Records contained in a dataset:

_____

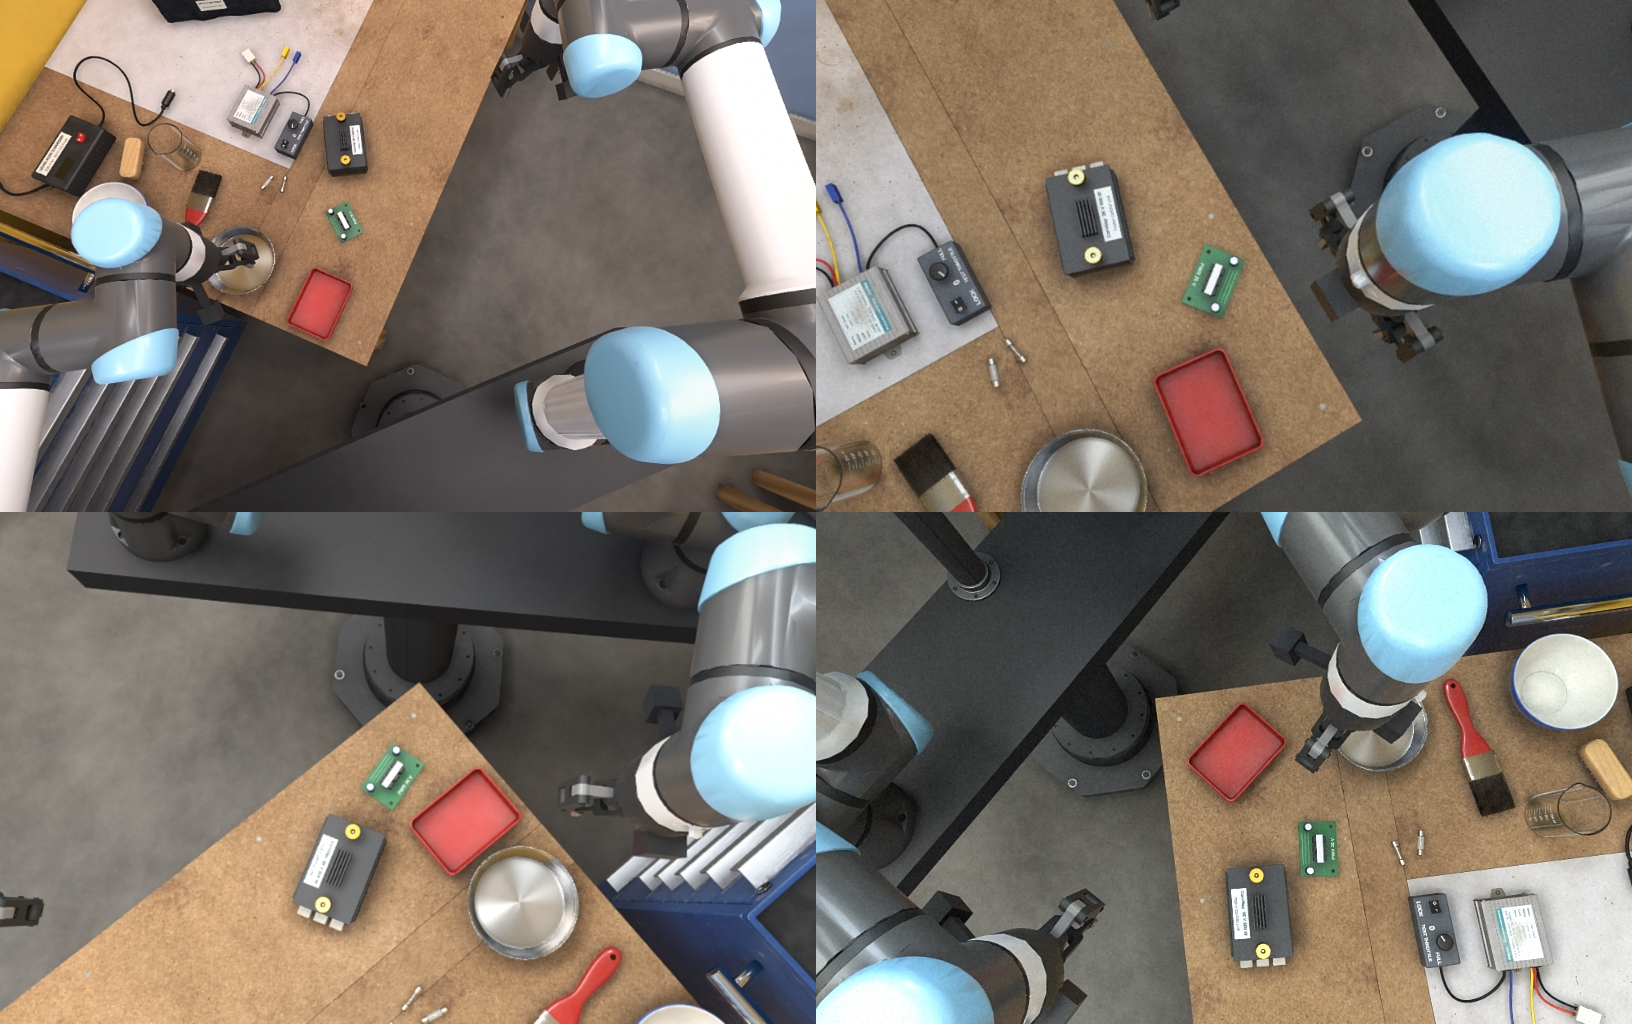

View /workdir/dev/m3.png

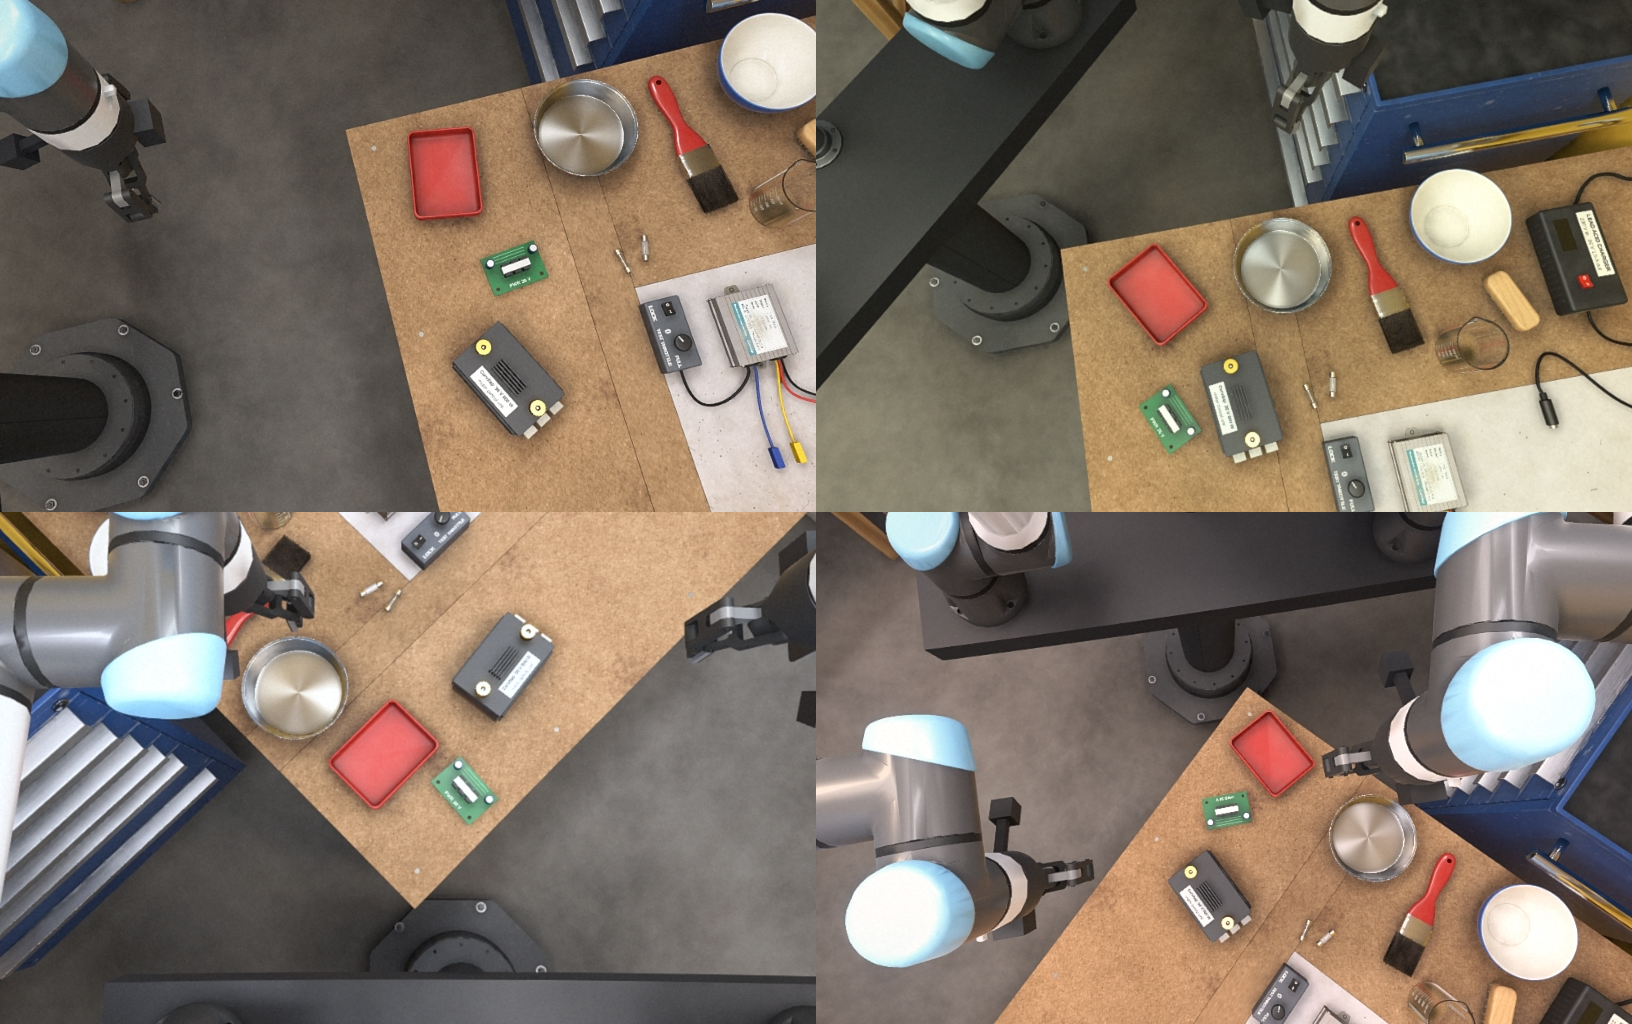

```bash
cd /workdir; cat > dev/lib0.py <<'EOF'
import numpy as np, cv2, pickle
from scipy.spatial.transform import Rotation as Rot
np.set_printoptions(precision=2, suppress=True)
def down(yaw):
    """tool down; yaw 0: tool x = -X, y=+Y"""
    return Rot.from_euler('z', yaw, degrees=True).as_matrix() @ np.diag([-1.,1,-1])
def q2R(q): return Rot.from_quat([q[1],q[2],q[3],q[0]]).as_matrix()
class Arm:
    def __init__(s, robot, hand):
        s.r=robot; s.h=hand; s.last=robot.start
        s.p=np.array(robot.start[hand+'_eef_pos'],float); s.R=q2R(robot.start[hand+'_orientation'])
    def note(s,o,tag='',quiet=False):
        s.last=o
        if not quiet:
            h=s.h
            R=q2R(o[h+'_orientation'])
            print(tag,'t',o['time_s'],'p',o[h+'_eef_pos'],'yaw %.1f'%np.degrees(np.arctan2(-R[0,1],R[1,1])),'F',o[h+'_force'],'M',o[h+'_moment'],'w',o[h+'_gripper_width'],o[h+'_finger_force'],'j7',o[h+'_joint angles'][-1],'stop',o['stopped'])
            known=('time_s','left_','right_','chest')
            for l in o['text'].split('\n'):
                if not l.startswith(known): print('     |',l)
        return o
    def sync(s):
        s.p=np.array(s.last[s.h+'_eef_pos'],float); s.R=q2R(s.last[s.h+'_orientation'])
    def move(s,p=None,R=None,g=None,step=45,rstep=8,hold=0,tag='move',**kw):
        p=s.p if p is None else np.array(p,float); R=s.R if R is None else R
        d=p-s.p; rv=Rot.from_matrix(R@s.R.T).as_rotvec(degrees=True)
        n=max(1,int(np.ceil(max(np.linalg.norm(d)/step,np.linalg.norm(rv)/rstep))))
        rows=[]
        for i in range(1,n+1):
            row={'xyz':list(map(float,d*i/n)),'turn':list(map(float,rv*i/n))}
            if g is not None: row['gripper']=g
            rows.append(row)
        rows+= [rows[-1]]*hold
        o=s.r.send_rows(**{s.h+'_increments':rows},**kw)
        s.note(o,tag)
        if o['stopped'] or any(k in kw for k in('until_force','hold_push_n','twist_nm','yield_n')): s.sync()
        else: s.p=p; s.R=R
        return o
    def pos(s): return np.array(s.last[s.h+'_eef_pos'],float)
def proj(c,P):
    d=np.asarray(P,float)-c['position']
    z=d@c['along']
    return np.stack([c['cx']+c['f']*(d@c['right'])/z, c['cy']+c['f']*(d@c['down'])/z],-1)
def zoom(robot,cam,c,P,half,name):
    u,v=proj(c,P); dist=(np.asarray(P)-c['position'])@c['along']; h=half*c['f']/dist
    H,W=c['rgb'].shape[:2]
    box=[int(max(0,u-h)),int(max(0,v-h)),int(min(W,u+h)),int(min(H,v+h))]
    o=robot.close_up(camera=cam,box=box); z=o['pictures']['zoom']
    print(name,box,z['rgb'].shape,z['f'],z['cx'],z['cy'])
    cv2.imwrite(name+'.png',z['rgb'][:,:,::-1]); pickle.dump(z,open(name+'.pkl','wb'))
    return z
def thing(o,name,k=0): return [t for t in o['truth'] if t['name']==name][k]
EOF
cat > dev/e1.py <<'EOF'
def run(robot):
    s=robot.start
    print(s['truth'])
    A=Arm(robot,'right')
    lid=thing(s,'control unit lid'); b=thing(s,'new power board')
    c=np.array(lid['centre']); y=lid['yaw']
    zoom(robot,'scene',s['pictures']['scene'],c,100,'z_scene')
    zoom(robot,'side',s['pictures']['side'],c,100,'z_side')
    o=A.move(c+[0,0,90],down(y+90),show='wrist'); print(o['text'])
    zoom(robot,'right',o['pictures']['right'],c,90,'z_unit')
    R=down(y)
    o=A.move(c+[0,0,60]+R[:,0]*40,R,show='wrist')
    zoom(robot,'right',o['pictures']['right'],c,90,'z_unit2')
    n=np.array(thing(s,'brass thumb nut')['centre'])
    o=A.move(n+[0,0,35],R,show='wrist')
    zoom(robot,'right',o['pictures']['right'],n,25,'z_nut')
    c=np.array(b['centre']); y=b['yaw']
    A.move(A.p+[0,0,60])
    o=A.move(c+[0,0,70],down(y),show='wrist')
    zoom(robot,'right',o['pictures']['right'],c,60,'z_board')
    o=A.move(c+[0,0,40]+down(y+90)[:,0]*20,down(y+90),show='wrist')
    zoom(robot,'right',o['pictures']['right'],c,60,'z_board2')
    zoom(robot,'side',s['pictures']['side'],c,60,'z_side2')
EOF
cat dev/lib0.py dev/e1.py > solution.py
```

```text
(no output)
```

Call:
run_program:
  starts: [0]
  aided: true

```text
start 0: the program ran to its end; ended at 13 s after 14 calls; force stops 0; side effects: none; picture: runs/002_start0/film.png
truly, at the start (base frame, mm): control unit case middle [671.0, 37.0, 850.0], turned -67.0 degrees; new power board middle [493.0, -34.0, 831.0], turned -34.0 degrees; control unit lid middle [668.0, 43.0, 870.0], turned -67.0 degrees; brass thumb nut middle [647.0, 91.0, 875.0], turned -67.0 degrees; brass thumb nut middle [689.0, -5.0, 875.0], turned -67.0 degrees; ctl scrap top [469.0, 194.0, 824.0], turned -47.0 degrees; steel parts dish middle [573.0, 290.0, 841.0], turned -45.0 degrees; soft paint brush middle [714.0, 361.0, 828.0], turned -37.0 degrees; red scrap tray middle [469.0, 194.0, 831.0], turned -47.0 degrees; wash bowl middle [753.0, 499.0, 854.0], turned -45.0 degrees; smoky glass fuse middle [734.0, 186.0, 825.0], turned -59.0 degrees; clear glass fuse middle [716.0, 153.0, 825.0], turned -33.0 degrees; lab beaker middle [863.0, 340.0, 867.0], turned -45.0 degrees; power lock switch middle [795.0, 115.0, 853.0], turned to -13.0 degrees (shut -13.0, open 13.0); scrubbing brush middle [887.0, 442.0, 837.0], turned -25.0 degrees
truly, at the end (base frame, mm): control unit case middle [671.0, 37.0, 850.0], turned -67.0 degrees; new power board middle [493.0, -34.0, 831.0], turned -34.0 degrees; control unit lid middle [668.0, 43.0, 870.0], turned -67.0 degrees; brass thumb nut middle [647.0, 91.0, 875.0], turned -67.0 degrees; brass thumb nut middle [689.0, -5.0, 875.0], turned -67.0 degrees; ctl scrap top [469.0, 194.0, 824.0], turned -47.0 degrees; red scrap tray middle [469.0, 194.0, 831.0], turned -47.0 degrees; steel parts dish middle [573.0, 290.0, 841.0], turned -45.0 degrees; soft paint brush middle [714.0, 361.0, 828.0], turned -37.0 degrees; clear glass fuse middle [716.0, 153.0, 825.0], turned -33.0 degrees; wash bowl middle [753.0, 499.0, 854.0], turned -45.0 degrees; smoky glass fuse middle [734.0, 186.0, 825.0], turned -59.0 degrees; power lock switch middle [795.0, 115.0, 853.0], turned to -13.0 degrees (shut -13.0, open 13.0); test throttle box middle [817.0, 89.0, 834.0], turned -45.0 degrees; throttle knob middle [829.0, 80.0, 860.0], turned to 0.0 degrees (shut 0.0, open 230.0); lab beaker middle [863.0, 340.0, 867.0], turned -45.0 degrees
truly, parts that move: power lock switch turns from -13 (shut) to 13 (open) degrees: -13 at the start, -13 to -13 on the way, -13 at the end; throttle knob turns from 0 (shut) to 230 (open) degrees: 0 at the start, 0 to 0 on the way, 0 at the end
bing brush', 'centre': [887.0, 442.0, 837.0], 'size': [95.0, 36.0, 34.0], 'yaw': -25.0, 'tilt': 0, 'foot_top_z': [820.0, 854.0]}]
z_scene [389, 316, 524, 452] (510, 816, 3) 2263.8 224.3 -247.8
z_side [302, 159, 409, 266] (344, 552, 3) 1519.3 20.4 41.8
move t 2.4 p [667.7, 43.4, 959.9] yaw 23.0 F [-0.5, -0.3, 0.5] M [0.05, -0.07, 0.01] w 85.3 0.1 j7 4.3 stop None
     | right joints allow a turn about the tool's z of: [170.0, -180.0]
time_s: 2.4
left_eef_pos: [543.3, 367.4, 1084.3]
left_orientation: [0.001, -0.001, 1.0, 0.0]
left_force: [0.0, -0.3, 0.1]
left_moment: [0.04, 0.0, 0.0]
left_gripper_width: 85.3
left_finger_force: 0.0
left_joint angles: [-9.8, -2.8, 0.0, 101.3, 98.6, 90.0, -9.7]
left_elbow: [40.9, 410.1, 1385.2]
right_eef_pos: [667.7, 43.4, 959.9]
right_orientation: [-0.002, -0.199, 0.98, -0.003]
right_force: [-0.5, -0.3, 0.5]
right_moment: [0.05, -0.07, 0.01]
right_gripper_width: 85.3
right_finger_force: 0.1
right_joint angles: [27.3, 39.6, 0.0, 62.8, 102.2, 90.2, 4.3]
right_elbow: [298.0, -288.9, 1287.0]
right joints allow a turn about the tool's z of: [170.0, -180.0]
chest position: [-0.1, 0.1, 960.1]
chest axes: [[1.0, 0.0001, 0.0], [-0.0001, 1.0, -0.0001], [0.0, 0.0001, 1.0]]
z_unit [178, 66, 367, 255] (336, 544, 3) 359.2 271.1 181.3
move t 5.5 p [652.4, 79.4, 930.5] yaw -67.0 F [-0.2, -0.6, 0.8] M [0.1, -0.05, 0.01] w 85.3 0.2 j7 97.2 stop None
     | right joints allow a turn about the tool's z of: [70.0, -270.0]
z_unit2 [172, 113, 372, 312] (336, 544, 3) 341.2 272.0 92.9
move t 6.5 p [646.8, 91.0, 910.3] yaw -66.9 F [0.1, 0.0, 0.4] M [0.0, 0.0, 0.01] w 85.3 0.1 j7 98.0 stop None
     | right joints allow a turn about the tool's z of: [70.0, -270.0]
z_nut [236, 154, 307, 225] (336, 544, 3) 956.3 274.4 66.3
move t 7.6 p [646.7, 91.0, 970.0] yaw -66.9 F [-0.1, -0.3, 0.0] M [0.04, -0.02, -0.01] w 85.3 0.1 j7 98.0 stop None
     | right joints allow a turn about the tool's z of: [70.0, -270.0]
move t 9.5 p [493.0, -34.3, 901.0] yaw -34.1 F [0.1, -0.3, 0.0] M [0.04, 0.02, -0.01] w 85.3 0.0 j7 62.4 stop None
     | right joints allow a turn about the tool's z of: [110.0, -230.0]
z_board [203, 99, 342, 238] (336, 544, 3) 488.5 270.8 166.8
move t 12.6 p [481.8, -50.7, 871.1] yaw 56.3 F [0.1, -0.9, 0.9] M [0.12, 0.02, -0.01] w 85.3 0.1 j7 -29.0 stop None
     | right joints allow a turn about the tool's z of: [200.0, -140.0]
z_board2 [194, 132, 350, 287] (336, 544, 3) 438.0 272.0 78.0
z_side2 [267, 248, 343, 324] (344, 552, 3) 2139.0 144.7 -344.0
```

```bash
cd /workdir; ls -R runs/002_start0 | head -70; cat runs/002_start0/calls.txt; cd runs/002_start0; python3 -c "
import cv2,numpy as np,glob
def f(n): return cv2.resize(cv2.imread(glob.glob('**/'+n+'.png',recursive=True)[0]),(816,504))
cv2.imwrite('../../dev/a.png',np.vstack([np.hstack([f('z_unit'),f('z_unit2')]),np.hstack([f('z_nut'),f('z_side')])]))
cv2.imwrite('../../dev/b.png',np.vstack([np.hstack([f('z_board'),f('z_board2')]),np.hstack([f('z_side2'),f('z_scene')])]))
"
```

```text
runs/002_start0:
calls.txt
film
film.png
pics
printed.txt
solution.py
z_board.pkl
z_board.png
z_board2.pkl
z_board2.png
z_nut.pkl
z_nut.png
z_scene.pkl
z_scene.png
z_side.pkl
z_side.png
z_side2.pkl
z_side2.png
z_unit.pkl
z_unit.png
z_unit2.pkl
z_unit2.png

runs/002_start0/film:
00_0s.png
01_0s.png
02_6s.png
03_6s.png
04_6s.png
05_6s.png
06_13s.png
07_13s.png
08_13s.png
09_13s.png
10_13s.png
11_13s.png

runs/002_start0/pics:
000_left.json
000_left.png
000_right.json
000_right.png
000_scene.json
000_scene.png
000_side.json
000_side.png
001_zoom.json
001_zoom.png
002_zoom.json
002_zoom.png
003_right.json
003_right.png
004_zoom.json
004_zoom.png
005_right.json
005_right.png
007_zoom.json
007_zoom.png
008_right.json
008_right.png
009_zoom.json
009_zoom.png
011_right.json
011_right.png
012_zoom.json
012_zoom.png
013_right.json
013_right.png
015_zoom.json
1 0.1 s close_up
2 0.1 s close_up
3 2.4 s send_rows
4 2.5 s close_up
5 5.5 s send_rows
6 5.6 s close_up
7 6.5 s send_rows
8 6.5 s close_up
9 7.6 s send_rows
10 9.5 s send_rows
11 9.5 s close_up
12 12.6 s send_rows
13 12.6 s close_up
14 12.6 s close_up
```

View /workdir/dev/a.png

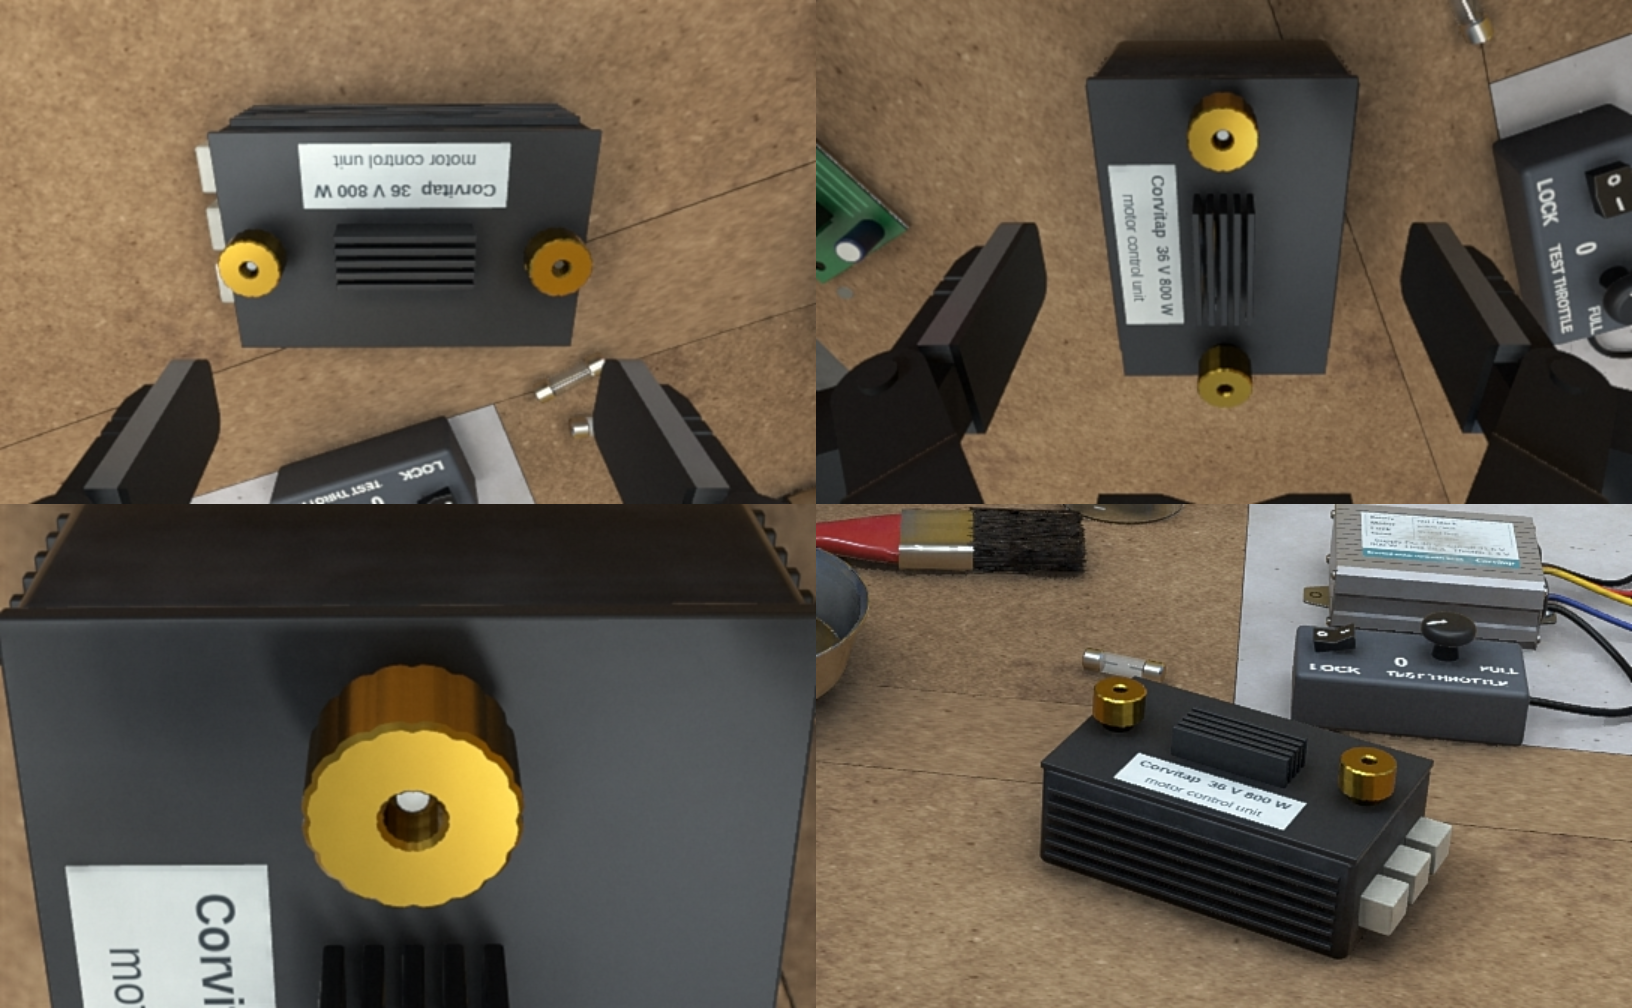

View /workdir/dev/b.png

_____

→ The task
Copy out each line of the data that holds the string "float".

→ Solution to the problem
        s.p=np.array(robot.start[hand+'_eef_pos'],float); s.R=q2R(robot.start[hand+'_orientation'])
        s.p=np.array(s.last[s.h+'_eef_pos'],float); s.R=q2R(s.last[s.h+'_orientation'])
        p=s.p if p is None else np.array(p,float); R=s.R if R is None else R
            row={'xyz':list(map(float,d*i/n)),'turn':list(map(float,rv*i/n))}
    def pos(s): return np.array(s.last[s.h+'_eef_pos'],float)
    d=np.asarray(P,float)-c['position']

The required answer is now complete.